Ведь все едино — этому ль, тому ли,
на свадебной кровати ли, в порту ли
вручу постылой девственности приз?!»
И, поискав ключи в своем бауле,
сказала: «Вы мне нравитесь, маркиз...
Но что вы покраснели, как редис?
Довольно вам валяться в вестибюле.
Ко мне бы лучше в номер поднялись!»
И руки их тотчас переплелись,
они, как птички, с мест своих вспорхнули
и к лестнице вприпрыжку понеслись.
Потом портье невинно обманули
(«Ах, имя мужа сложно — Кара-Кули.
И пишется оно через дефис»).
Потом они в объятии слились,
ну а потом, как водится, уснули.
Когда же утром местные бабули
их разбудили, Джейн спросил Улисс:
«Скажи мне хоть, как звать тебя, красуля!?»,
и стал к ней подгребать, как шлюп к акуле,
она ж с гримасой раненой косули
воскликнула брезгливо: «Ну-ка, брысь!
Нельзя ль без опереточных реприз
и без вопросов лишних обойтись?
Вы хоть бы рот водой ополоснули
пред тем, как от меня спускаться вниз...»
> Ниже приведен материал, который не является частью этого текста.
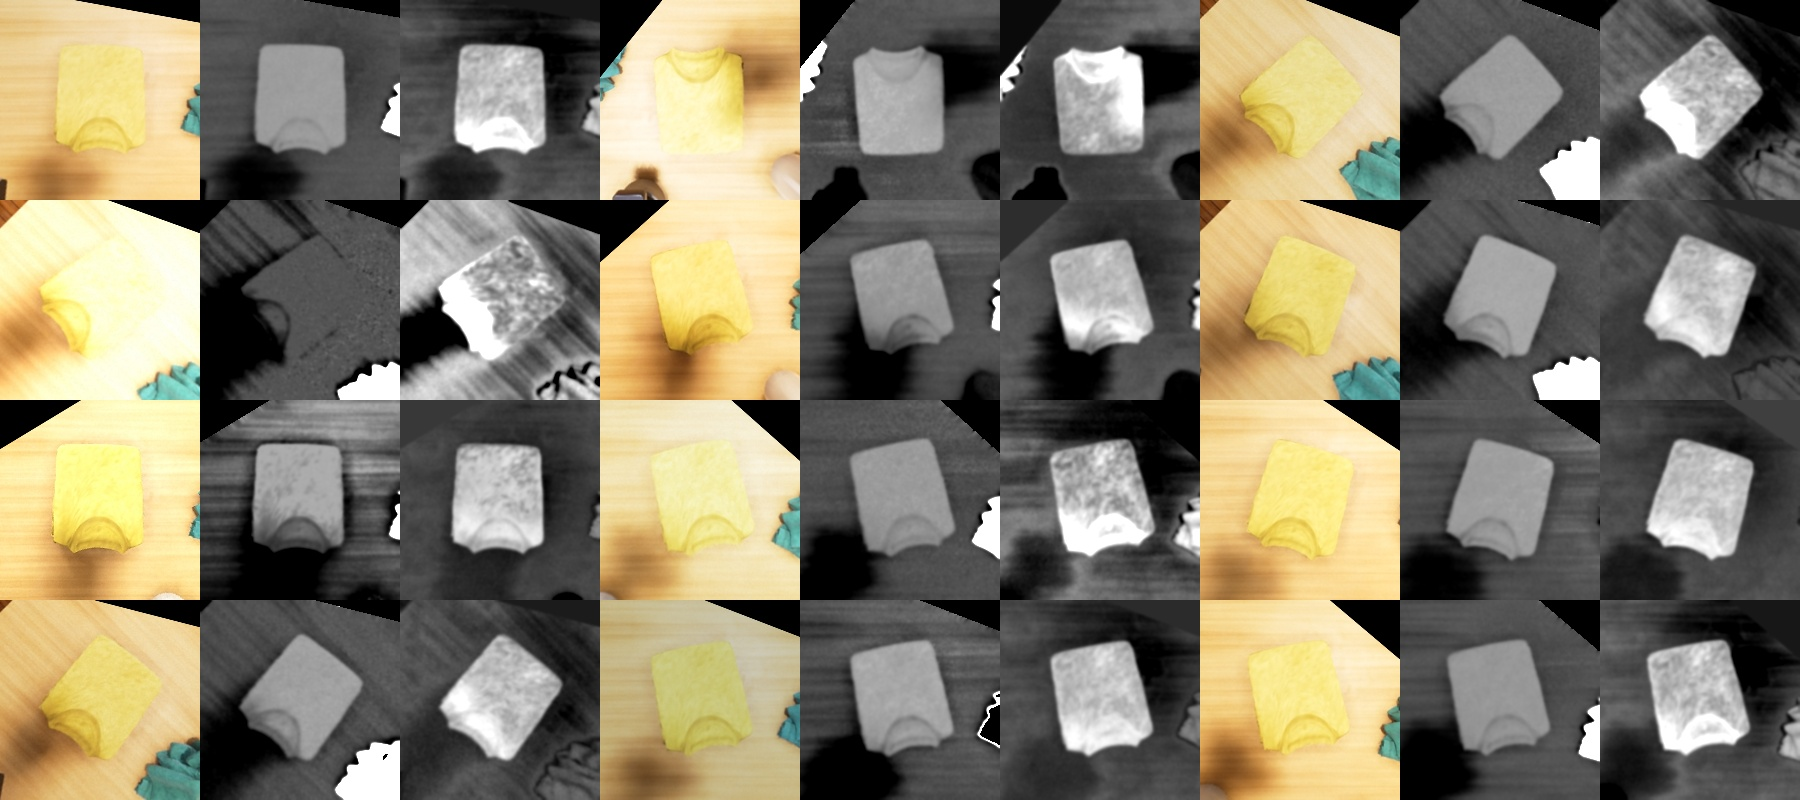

И, вид приняв поруганной чистюли,
сказала, нервно роясь в ридикюле:
«По-моему, нам надо разойтись.
Ах, ни о чем не спрашивайте, плиз...»
........здесь роман внезапно обрывается
КОММЕНТАРИЙ ПЕРЕВОДЧИКА
Читатель спросит нас, насупив брови
и осушив токайского стакан:
«А верно ли, что кончился роман,
оборванный так вдруг, на полуслове?..
Где фабула? интрига? Где сюжет?!
Чем кончилось там все в конце концов-то?!
Поженится он с Дженни или нет?
И выстрелит ли со стены винтовка?»
Что скажем мы? Чтоб был ответ не лжив,
и чтобы честь литературоведа
не пострадала (в этом — наше кредо!),
вернемся к автору (а это — наш курсив!).
Сам автор утверждал, пока был жив,
и уверял знакомых неустанно
(а, в основном, покойный был правдив),
что сочинил он десять глав романа.
Там было все. Но этот пухлый том
сгорел в огне случайного пожара,
поскольку автор (жмот и скопидом!)
не заказал второго экземпляра.
Вотще он саламандрою в огонь
кидался на потеху всей округе,
вотще его жена ему вдогонь
вопила и заламывала руки.
Увы, когда нашли его, в горсти
он зажимал, смеясь, щепотку пепла.
Да и супруга (господи, прости!)
от потрясенья тоже не окрепла...
В лечебнице для творческих натур,
дыша целебным воздухом Ла-Манша,
он обрюхатил с горя кастеляншу
и свел знакомство с братьями Гонкур
Он обещал им, что припомнит вновь
за словом слово, за строкою строку...
Но тут приспела новая любовь,
а от жены не стало вовсе проку
(она к тому же предалась пороку,
«индийской травкой» отравляя кровь)
А там уж снова — ползунки, пеленки,
постройка дачи... (дел — невпроворот!)
...турне, статья в поддержку «оборонки»,
а там уж надо внучку брать с «продленки»,
а там уже, глядишь, и новый год...
И вдруг, когда его никто не ждет —
смешной диагноз: колики в печенке...
Увы, судьба играет наугад.
Диагноз верен — нет пути обратно.
Скончался наш поэт-лауреат,
сгубивший свой талант незаурядный.
И гроб стоит торжественно-нарядный —
участник непременный скорбных дат.
А нам опять доказано наглядно,
что рукописи все-таки горят...
Гармония не требует охраны —
и в свой черед шестерка бьет туза.
Мир сам свои залечивает раны,
он сам себе и лекарь, и гюрза.
Вот тучка набегает, как слеза,
вот легкий бриз шумит листвой платана.
Все длится.
Только лучшие романы,
как жизни, обрываются внеза...
КОНЕЦ |
|
Вот это да!..
Потрясающе, Исаак!
Шикарная работа!
Если не секрет, то сколько по времени вы писали "Английский роман"?